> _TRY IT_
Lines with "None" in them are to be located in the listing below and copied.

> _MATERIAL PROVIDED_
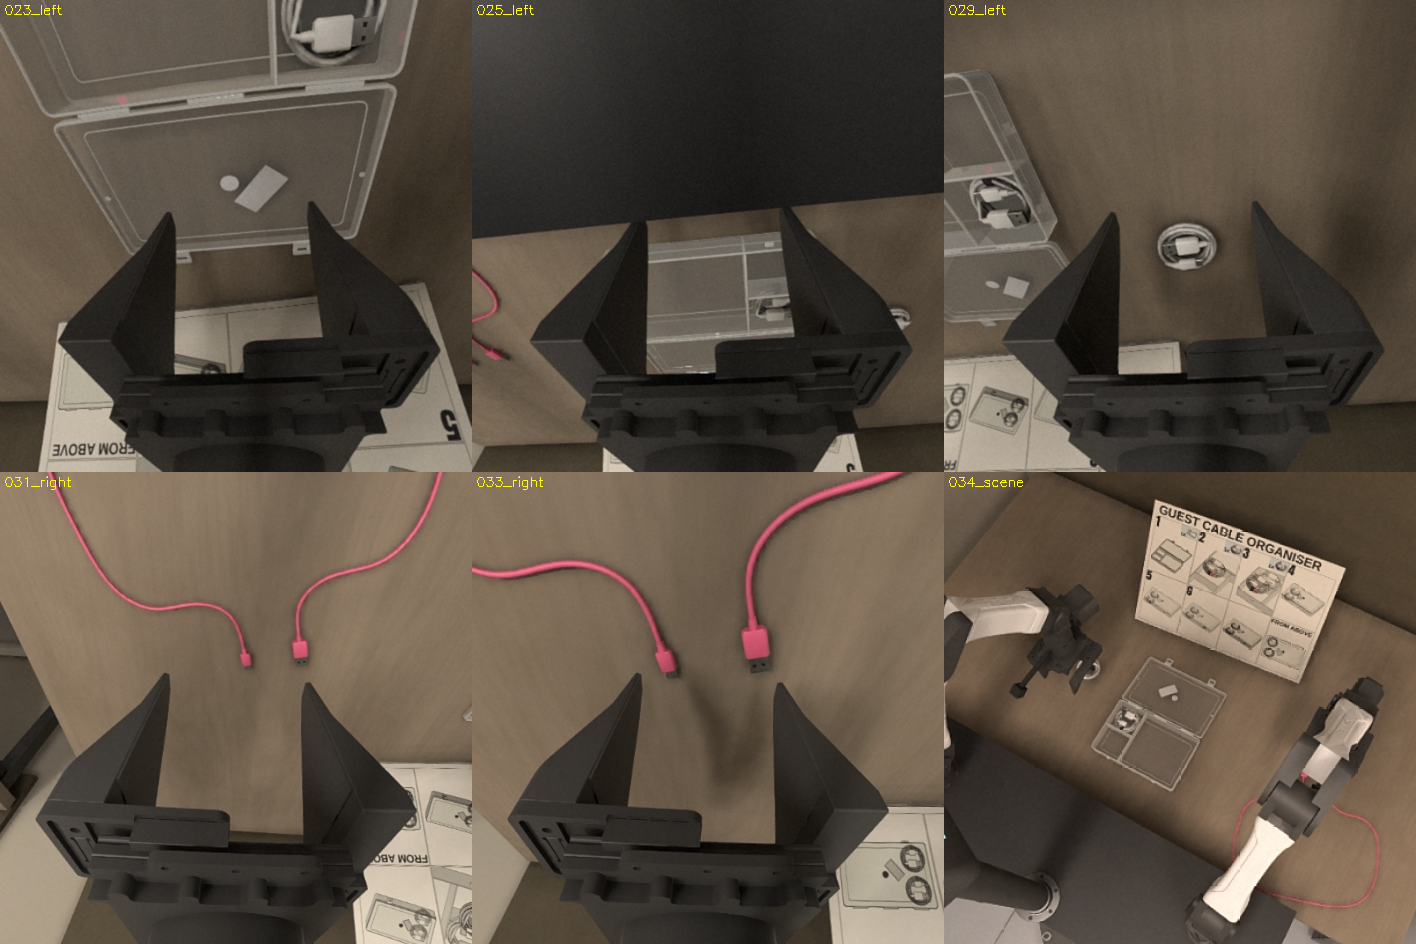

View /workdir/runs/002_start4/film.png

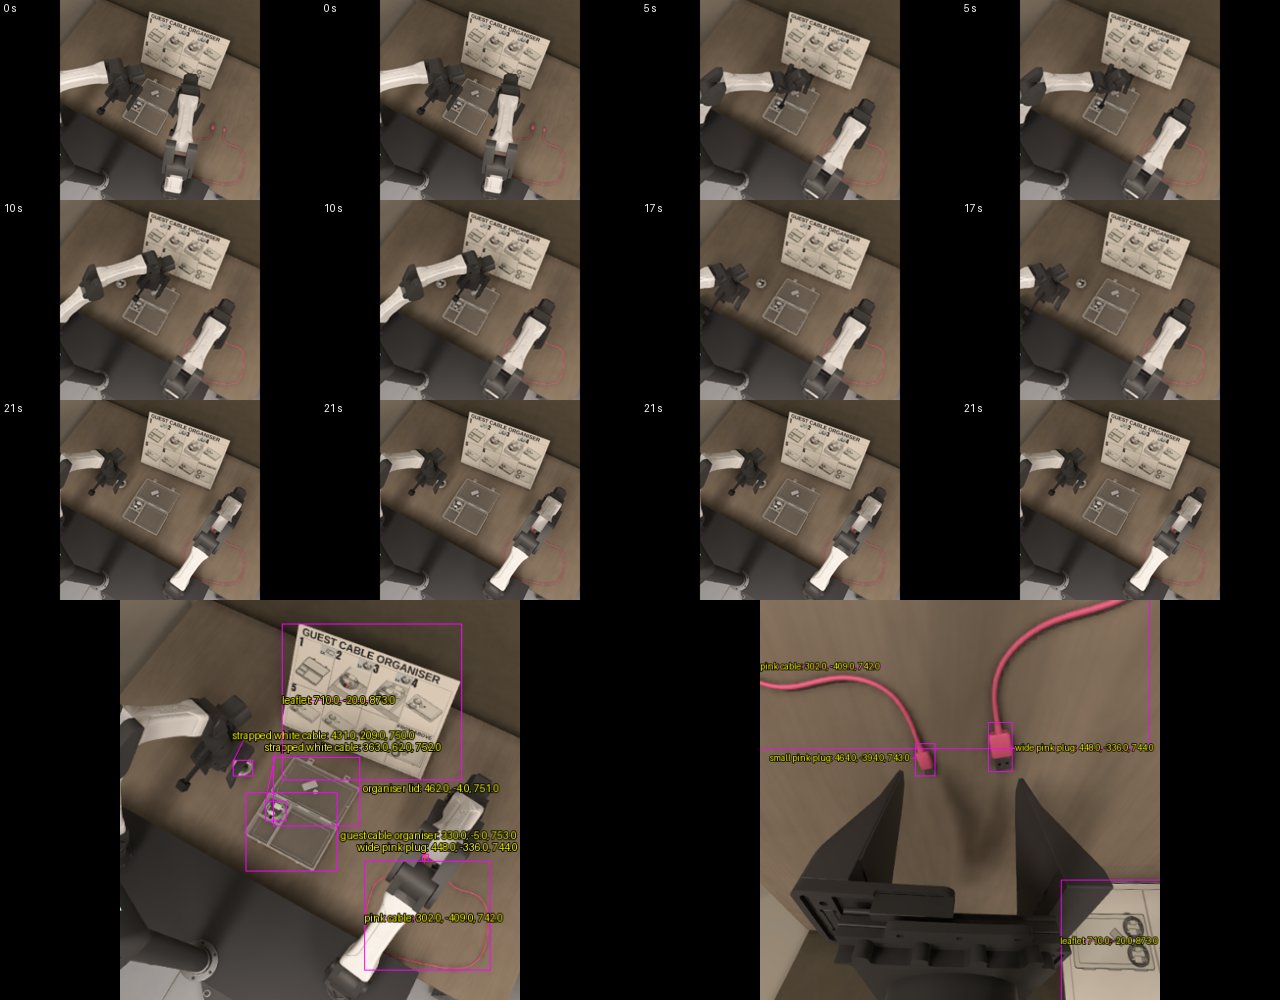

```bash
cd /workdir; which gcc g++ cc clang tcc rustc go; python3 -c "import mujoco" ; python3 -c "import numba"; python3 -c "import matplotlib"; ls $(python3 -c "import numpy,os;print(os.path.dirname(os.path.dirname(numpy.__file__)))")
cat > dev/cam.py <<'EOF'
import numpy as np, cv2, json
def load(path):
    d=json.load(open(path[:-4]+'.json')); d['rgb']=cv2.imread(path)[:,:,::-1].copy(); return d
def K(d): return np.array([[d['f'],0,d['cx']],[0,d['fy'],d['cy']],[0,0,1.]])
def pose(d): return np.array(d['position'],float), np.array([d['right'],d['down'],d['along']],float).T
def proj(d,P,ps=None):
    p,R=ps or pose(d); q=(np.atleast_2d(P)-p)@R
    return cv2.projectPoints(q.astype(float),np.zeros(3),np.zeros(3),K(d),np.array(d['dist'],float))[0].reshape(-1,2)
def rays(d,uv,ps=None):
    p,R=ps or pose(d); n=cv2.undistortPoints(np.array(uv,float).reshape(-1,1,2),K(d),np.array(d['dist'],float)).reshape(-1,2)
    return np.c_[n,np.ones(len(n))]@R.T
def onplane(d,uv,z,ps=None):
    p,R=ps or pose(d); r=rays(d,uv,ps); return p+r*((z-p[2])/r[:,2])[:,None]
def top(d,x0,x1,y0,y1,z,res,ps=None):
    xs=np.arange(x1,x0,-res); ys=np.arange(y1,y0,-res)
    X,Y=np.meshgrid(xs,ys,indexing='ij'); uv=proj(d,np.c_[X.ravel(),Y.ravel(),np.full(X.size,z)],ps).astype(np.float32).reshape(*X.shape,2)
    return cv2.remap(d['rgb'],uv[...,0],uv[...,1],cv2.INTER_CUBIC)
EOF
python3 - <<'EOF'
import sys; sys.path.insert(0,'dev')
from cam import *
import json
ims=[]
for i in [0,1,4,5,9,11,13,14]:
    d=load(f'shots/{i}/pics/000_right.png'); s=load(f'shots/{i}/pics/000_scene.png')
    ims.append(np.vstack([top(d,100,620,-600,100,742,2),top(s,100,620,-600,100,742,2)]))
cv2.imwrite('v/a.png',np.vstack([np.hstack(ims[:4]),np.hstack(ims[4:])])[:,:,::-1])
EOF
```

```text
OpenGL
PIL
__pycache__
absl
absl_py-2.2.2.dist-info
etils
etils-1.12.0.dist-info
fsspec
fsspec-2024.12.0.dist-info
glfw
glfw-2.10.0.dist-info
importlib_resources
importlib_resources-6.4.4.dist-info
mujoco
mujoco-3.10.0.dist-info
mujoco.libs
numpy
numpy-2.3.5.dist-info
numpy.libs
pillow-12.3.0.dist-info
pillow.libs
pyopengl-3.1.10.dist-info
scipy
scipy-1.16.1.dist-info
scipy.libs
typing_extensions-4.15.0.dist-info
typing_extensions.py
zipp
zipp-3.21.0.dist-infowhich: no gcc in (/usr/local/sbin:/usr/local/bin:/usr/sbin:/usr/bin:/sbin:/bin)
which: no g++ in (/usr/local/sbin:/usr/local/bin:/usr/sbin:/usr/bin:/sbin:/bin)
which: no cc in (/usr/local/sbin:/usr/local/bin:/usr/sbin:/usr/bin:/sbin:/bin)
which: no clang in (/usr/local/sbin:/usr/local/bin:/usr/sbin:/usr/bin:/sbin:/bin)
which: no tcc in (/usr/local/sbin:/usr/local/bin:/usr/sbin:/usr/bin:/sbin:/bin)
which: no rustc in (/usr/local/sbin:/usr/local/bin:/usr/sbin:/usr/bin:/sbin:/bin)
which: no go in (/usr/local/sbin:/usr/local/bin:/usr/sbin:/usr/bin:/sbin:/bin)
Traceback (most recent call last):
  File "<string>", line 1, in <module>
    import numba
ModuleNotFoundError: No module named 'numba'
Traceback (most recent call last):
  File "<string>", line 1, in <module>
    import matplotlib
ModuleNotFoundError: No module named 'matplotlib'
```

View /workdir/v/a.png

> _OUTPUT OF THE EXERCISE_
def proj(d,P,ps=None):
def rays(d,uv,ps=None):
def onplane(d,uv,z,ps=None):
    p,R=ps or pose(d); r=rays(d,uv,ps); return p+r*((z-p[2])/r[:,2])[:,None]
def top(d,x0,x1,y0,y1,z,res,ps=None):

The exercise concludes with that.